* IMF might buy Spanish, Italian bonds - official
* Europe looks to strengthen banks after Dexia bailout
* Less gloomy U.S. jobs, services data boost selling (Updates market action, adds quote, changes byline)
By Chris Reese
NEW YORK, Oct 5 (Reuters) - U.S. Treasury debt prices slid for a second day on Wednesday as investors pared safe-haven bond holdings after the IMF said it may invest in euro zone bonds and as traders bet on more stimulus from the U.S. Federal Reserve.
Fresh hopes that Europe’s debt turmoil would not spiral into a global crisis improved risk appetite and spurred selling in Treasuries.
“It goes back and forth — now we are in a risk-on mode, we seem more comfortable that the folks in charge over in Europe are on top of things and that the proper solutions are going to be applied,” said David Coard, head of fixed-income sales and trading at The Williams Capital Group in New York.
The International Monetary Fund could invest in Spanish or Italian government bonds in the secondary or primary market alongside the euro zone bailout fund, if needed, to help boost investor confidence in the debt, the IMF’s Europe head Antonio Borges said. For details see [ID:nN1E7940Z1].
After bailing out French-Belgian lender Dexia (DEXI.BR), European finance ministers are looking to safeguard banks in the region in growing worries whether Greece will obtain more aid and avert a sovereign default that could ripple across the global financial system. [ID:nLDE794005]
On this side of the Atlantic, Fed Chairman Ben Bernanke pledged on Tuesday that the Fed was prepared to do more to help the economy. Bernanke’s congressional testimony stoked speculation about the Fed possibly pumping more cash into the banking system in the form of a third round of outright Treasuries purchases, dubbed QE3.
“That’s going to steepen the yield curve,” Dmitri Delis, fixed income strategist at BMO Capital Markets in Chicago, said of a possible QE3. “Some of that cash is going to push into stocks, commodities and other risky assets. It’s going to create inflationary pressure.”

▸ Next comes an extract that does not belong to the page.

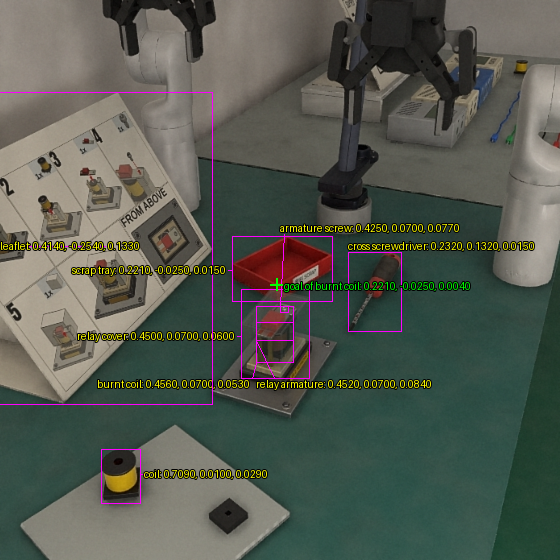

Investors and traders also lightened up on Treasuries to book profits on recent gains and after encountering technical resistance. The market is seen by some analysts as overbought.
Benchmark 10-year Treasury notes US10YT=RR on Wednesday traded 20/32 lower in price to yield 1.89 percent, up from 1.83 percent late Tuesday. Worries over the European debt crisis and concern over stalling U.S. economic growth pushed benchmark yields down to 1.67 percent late last month, marking the lowest in at least 60 years.
“Treasuries are certainly overvalued. Once overextended, you have a herd mentality to dump duration,” said Russ Certo, co-head of rates at Gleacher & Co in Stamford, Connecticut.
Data showing a gain in U.S. private payrolls and a smaller-than-expected decline in U.S. service sector activity eased pessimism about the U.S. economy and compounded the selling in bonds, analysts said. [ID:nN1E79407S]
The pullback in Treasuries was modest, however, in light of the stampede into bonds that had pushed the 30-year yield to its lowest level since January 2009 early on Tuesday.
As traders speculated about another full-blown round of quantitative easing, the Fed conducted its third purchase for “Operation Twist” — a $400 billion program that extends the maturity of the central bank’s Treasuries holdings in a bid to lower mortgage rates and other long-term borrowing costs.
The Fed bought $1.37 billion in Treasury Inflation-Protected Securities on Wednesday, which will be followed by the first “Twist” sale on Thursday which involves selling $8 billion to $9 billion in bills due January 2012 to July 2012.